PCM vertical coordinate

Overview

The PCM vertical coordinate, also called "model levels" is rather specific in the PCM and typically consists of "sigma" or hybrid "sigma-pressure" coordinates. What one needs to keep in mind is that model levels are not at fixed altitude, nor in most cases at fixed pressure. The pressure $$P$$ of a model level $$k$$ at time $$t$$ is: $$ \begin{align} P(k,t) & = ap(k) + bp(k) . Ps(t) \end{align} $$ Where $$ap(k)$$ and $$bp(k)$$ are respectively hybrid pressure and hybrid sigma coefficients (note that $$ap()$$ and $$bp()$$ are time-independent) and $$Ps(t)$$ is surface pressure (and typically varies with time).

sigma coordinates

If in the general equation above one sets $$ap(k)=0$$ for all $$k$$, then $$P(k,t)=bp(k).Ps(t)$$, which can be re-written as $$bp(k)=P(k,t)/Ps(t)$$, which is the expression of a "sigma" coordinate (often represented with the notation $$\Sigma=P/Ps$$).
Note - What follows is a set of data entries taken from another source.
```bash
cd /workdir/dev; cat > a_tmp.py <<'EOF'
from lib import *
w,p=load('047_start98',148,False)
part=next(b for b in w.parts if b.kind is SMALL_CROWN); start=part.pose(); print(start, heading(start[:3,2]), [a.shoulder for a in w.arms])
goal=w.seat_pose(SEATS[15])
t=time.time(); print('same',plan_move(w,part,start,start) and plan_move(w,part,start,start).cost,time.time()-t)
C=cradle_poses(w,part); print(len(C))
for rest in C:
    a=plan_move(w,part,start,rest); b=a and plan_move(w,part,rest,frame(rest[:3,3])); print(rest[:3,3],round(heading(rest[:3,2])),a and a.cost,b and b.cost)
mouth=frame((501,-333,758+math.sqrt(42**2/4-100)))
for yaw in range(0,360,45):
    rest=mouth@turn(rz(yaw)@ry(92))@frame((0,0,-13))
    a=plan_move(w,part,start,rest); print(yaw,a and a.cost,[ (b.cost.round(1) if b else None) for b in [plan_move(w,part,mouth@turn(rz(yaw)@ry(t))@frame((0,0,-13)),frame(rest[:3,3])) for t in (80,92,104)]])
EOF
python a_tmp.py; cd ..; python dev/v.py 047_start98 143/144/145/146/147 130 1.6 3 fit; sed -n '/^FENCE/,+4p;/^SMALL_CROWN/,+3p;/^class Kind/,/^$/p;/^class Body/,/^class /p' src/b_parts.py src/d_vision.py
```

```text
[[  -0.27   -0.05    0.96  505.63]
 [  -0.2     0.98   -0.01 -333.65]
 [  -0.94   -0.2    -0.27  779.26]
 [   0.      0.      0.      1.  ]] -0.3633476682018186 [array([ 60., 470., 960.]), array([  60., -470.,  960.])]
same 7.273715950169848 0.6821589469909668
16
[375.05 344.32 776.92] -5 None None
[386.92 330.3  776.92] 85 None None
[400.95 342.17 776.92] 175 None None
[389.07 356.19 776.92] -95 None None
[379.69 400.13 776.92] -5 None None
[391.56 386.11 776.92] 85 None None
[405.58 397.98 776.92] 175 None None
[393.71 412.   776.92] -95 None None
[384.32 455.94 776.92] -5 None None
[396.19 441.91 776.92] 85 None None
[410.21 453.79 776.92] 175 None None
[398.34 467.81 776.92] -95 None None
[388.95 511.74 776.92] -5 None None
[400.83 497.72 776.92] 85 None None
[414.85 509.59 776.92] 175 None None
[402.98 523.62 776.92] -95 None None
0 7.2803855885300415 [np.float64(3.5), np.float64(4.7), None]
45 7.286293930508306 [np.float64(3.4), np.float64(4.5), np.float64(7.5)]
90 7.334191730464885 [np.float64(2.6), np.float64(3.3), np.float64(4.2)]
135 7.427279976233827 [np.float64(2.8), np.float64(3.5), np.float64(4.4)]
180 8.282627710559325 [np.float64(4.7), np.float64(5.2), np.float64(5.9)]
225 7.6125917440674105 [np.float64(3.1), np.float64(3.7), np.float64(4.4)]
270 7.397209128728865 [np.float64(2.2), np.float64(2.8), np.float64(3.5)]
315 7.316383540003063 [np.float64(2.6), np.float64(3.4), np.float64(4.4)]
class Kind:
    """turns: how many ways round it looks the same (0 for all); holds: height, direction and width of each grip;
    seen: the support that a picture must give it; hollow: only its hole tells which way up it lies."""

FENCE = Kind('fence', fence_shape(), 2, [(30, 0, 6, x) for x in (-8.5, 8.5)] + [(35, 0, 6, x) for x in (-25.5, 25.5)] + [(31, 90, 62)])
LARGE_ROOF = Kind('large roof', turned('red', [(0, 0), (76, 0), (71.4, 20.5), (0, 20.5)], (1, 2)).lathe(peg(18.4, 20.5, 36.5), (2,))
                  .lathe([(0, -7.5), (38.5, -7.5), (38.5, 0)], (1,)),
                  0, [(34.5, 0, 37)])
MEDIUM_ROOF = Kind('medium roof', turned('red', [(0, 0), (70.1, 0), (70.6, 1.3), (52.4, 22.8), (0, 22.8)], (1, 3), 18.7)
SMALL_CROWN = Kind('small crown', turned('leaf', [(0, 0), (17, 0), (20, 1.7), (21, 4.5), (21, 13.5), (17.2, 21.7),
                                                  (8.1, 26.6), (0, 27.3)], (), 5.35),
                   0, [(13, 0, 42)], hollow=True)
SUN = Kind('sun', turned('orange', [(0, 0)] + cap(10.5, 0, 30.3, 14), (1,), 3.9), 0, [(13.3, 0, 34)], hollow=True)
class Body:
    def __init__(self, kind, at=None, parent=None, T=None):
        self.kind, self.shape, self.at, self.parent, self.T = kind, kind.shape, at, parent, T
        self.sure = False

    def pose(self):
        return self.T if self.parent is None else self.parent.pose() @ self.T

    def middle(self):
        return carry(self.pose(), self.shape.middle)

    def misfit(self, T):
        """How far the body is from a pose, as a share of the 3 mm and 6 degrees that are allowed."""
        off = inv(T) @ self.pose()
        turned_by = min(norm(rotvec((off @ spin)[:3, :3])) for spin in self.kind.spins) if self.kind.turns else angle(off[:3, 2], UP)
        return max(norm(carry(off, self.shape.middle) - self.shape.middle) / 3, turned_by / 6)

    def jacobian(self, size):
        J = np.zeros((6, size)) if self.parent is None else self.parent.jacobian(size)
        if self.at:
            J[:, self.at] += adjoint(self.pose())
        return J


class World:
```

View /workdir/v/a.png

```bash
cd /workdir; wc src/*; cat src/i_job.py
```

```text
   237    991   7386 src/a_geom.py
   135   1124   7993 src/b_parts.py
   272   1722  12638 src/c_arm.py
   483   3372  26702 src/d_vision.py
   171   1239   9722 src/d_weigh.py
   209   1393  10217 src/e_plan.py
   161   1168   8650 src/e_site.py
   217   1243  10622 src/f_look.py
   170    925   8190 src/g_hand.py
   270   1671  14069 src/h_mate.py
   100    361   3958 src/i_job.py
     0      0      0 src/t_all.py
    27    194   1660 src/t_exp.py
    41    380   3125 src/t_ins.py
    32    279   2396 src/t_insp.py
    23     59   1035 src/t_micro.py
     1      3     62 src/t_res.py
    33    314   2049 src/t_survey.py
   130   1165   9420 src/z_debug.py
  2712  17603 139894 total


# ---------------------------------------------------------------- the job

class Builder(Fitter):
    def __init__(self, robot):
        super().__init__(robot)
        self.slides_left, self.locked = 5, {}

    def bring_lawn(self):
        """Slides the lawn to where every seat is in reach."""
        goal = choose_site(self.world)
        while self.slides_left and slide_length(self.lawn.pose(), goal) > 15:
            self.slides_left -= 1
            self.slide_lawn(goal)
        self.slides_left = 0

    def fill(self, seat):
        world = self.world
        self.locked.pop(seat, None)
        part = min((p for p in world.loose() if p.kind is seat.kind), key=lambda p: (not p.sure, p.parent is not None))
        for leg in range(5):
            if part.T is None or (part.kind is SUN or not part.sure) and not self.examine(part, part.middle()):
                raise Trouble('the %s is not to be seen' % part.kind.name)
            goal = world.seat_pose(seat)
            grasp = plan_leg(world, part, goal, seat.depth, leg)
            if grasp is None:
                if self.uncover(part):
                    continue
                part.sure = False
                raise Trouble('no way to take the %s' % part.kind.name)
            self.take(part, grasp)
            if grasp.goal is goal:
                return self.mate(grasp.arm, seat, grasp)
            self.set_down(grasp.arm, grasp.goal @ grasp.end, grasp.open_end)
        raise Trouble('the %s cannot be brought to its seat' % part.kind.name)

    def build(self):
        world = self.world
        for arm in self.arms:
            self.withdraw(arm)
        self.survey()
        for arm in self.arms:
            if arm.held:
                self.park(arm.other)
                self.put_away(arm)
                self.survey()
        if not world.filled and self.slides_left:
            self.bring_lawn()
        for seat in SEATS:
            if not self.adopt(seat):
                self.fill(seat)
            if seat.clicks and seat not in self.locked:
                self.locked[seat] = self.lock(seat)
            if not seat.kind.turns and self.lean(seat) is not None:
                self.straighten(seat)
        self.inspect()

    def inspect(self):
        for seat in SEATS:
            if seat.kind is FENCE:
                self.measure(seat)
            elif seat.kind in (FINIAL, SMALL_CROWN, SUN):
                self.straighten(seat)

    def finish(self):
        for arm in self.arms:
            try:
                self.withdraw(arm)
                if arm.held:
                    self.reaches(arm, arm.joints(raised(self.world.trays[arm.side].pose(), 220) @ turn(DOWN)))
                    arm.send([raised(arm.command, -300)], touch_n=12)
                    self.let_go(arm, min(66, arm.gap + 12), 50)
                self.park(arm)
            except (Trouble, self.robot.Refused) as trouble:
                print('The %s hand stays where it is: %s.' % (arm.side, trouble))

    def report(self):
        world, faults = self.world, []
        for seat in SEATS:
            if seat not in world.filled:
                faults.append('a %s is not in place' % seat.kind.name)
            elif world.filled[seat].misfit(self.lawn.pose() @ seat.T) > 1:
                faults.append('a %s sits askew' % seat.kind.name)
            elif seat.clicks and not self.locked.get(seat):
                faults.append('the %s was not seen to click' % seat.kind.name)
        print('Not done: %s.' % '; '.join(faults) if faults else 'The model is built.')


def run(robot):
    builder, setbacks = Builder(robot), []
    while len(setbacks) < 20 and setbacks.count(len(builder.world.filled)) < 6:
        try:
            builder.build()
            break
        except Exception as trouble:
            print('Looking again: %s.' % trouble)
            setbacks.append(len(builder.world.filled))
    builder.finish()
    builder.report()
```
In case of a hydrostatic system, pressure monotonically decreases with altitude and thus "sigma" is indeed a coordinate, which monotonically decreases from 1 at the surface (where $$P=P_s$$) to 0 at the top of the atmosphere (where $$P=0$$). "Sigma" coordinates are also often called "terrain-following" coordinates because for given model level $$k$$ the pressure is a constant factor of the surface pressure, which to first order depends on the topography.

pressure coordinates

If in the general equation above one sets $$bp(k)=0$$ for all $$k$$, then $$P(k,t)=ap(k)$$, which implies that a layer k is always at the same pressure. While this is quite fine at high enough altitudes, it is quite easy to see that in the near surface and presence of topography (or if fact even without topography when weather systems will impact on local surface pressure) it will be problematic to use a fixed pressure grid where some points will be undefined.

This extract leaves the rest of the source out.